Ferrywar, Bukan Pujangga :-)
Mungkin tergantung talenta dan mood juga kali yahh, padahal saya sering baca puisi, termasuk di Sabda Space ini banyak bertebaran Puisi - Puisi dengan nuansa yang indah dan makna yang dalam. Berkali - kali saya coba bikin Puisi, tapi ketika dibaca lagi berulang - ulang rasanya kok ndak pas gitu, akhirnya ya sudahlah, puisi - puisi tersebut berakhir di Recycle Bin :D
Seperti Base Jam bilang, mungkin aku bukan pujangga yang pandai merangkai kata...
:-)
@han, Bila Anda ...
han, anda bisa main bulutangkis? semua orang bisa. Bila berbakat maka anda akan menjadi master.
Bagaimana dengan mereka yang berbakat namun tidak pernah berlatih? Mereka tidak mustahil menjadi master. Bagaimana dengan mereka yang berbakat dan banyak berlatih? Masalahnya adalah apakah mereka berlatih dengan cara yang benar?
Orang yang tidak bisa menulis puisi umumnya adalah orang yang PUNYA ide namun nggak mampu menuangkannya dengan baik. Hal itu karena pengetahuan bahasanya kurang baik.
Berpuisi adalah ILMU dan SENI berbahasa. Ilmu dan SENI mengungkapkan dalam bentuk kata-kata.

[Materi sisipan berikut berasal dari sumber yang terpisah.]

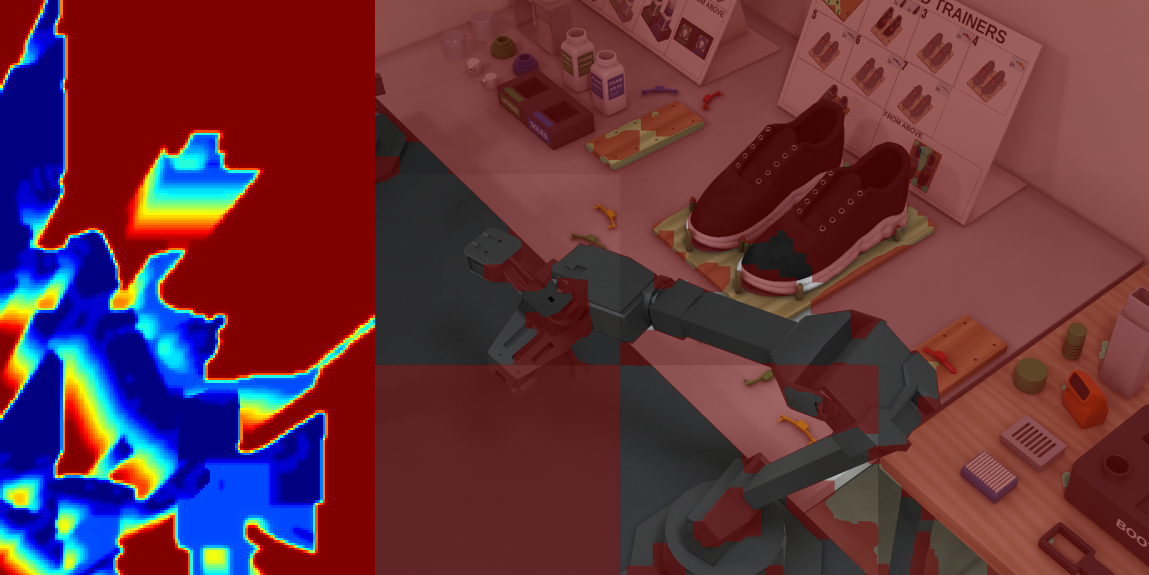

Banyak orang yang tidak belajar bahasa dengan baik lalu mengambil jalan pintas dengan banyak membaca puisi-puisi orang lain dan membaca kritik puisi. Apa yang terjadi dengan orang-orang demikian? COPY CAT! Mereka hanya meminjam kata-kata orang lain untuk puisinya.
Selain bahasa, untuk bisa menulis puisi dengan baik, pengetahuan umum juga penting. Tanpa pengetahuan, mustahil mampu menghasilkan puisi yang baik.
Melukis itu ibarat mengkompres sebuah film dalam satu kanvas. Berpuisi itu ibarat mengkompres sebuah kisah dalam satu bait.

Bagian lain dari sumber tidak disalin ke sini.